🤖 AI Summary
This work investigates the redundancy of decoder parameters in Speech Large Language Models (SpeechLLMs), where decoders constitute a significant portion of model parameters yet their required capacity for speech tasks remains unclear. Through systematic layer pruning of the decoder followed by fine-tuning-based healing, the study evaluates decoder redundancy across model scales (1–8B), multiple tasks (including ASR and speech translation), and diverse languages.

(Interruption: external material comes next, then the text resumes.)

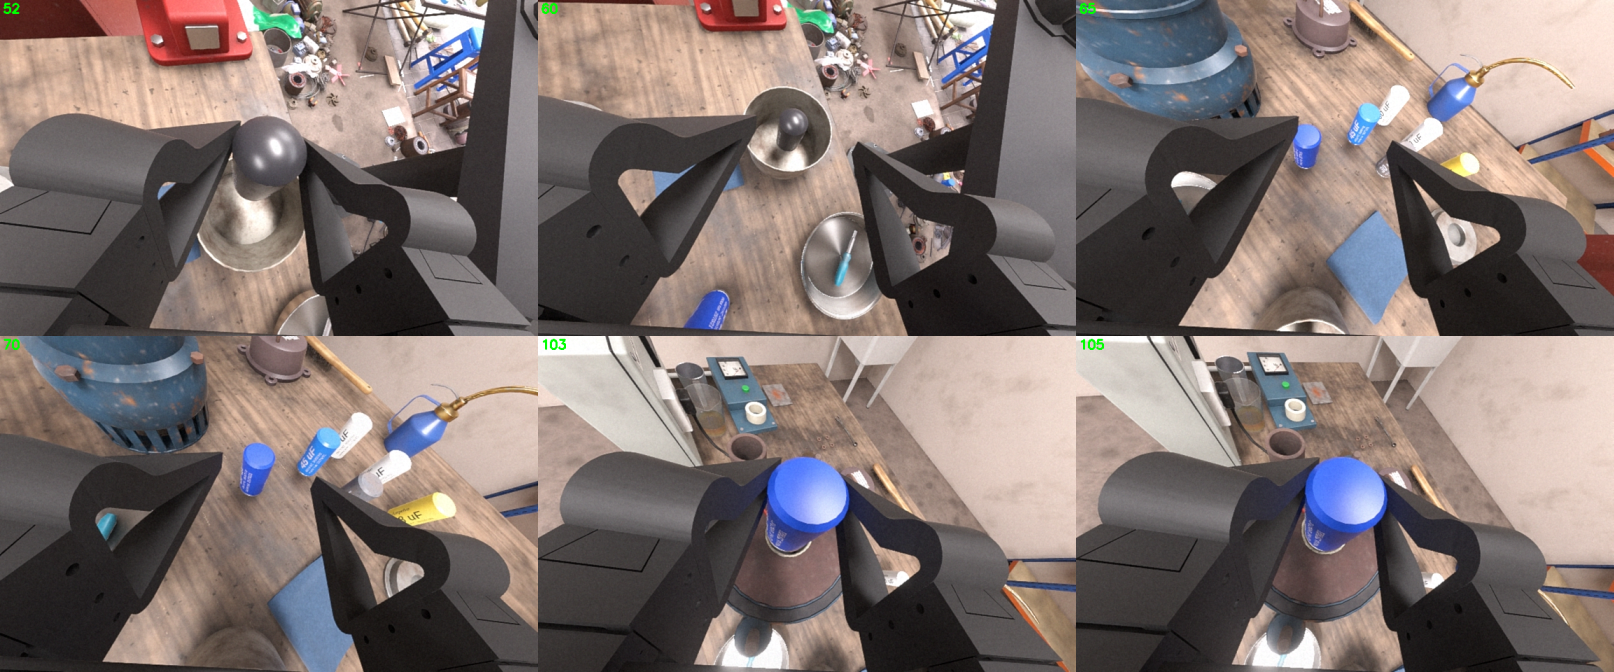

The findings reveal that even with only 40% of decoder layers retained, 7–8B models maintain strong performance. Moreover, the redundancy patterns exhibit remarkable consistency across model sizes, tasks, and languages, suggesting the presence of globally shared redundant structures within SpeechLLMs. These insights provide both theoretical grounding and practical guidance for developing unified, lightweight multitask speech foundation models.
📝 Abstract
Speech Large Language Models route speech encoder representations into an LLM decoder that typically accounts for over 90% of total parameters. We study how much of this decoder capacity is actually needed for speech tasks. Across two LLM families and three scales (1-8B), we show that decoder redundancy is largely inherited from the pretrained LLM: text and speech inputs yield similar redundant blocks. We then measure excess capacity by pruning decoder layers and analysing post-pruning healing to increase robustness. Our findings show that 7-8B models retain good ASR performance with only 60% of decoder layers, and the same trend extends to smaller scales with reduced pruning tolerance. We then generalise to speech translation, and show that the same blocks of layers are redundant across speech encoders, tasks and languages, indicating that a more global redundancy structure exists, enabling a single pruned and multi-tasks SpeechLLM backbone to be deployed.